And back to the office, though I haven't been. There was someone new in the office when I did visit early this month. He's a graphic artist sort who even has his own MacBook Pro sitting on his desk, there on the first floor, with which to check out Facebook and occasionally do something (which everyone else on the first floor does too; as I'm not on Facebook I limit myself to Usenet and such).
In principle, I support this idea. Too many companies treat the visual appearance of things as a footnote, particularly if, like the one I work for, their products are all designed for non-public customers. Getting away from the graphic design of ``we typed the company name in a weird typeface and added a drop shadow'', its current look for everything, is well worth doing, particularly as we move from custom-built software into web-based data access, and it's worth getting a person who actually knows this stuff instead of shoving it on the guy who happens to own a Mac. However, in practice, I'm not sure there's enough to do to hire a new permanent graphic artist hire --- I'd think a temporary assignment enough --- and I had entertained thoughts of coaxing him to tossing money at one of my drawing-skilled friends to do it, but I postponed that in the effort to get him to hire an office manager, which also hasn't panned out yet.

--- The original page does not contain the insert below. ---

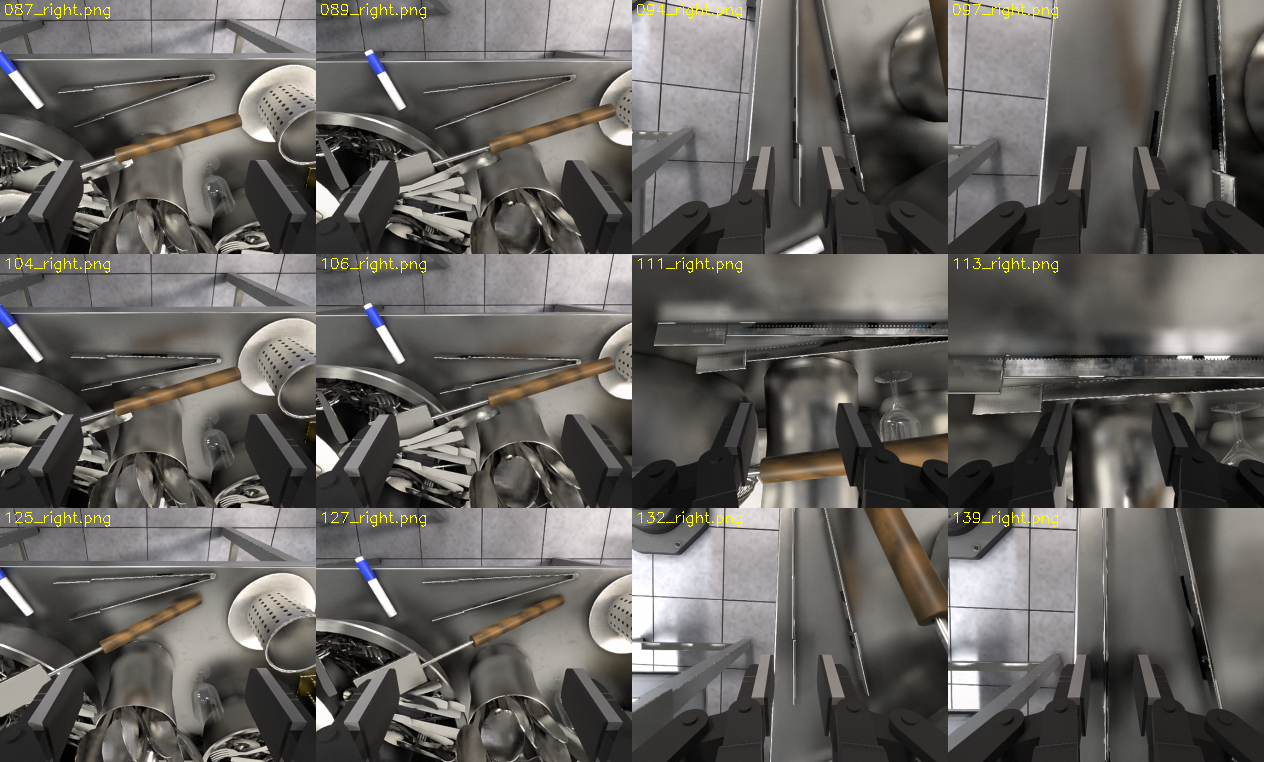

Also I had some trouble in the design for the logo for my particular project. He'd come up with one that, to me, evoked the look of ``brand new mid-90s roller coaster sign'', and admitted such. He asked for guidance. I asked what typeface he thought would make the project name look most interesting, and he was stumped, as I was, since the most potentially interesting letter in the project name is ``G''. Go ahead, think of all the interesting letters ``G'' you've seen in any typeface. ``W'' or ``R'', sure (Bodoni is the correct answer, there), but an interesting ``G''? There's barely such a thing.
So I thought to go to reflected glory. My project is rather map-oriented, so I asked him, ``What typeface does National Geographic use for its maps?'' My thought was, that typeface will have suggestions of credibility and stability behind it, and we could rip off lean on that. He didn't know offhand --- neither did I --- but his attempts to search for examples of National Geographic maps were a fiasco. I'm not sure he got my concept, that is, look for the scanned image of some map that National Geographic, the magazine, not the TV channel nor the web site, uses, and see what it uses for either the title or the key features.
After a lot of my telling him in different ways to think about the fold-out maps from the magazine and to look for that, he let me at his Mac to search myself. Here I discovered that he set the trackpad so a click on it defaults to a control-click (right-click, in Windows terms), for reasons best known to himself. Bluh?
So far that's been our only important interaction, and I'm curious what he makes of the guy who popped in for four workdays and insisted that he look up something called ``Friz Quadrata'' which he didn't seem to recognize.
Trivia: In preparation for the invasion of the Spanish Armada in 1588, the London ward of Bridge Within (north of the gates on the Bridge) was required to provide 383 men, including 115 with shot or firearms, 92 with garments to support pikes, 31 with bows, and 61 with pikes. Source: Old London Bridge: The Story Of The Longest Inhabited Bridge In Europe, Patricia Pierce.
Currently Reading: Winning The Peace: The Marshall Plan and America's Coming Of Age As A Superpower, Nicolaus Mills. (My copy comes with a two-page press release from Wiley about what an outstandingly excellent book it is. It's a pleasant read but I don't think up to the high praise.)
Maybe I say ``Friz Quadrata'' weird.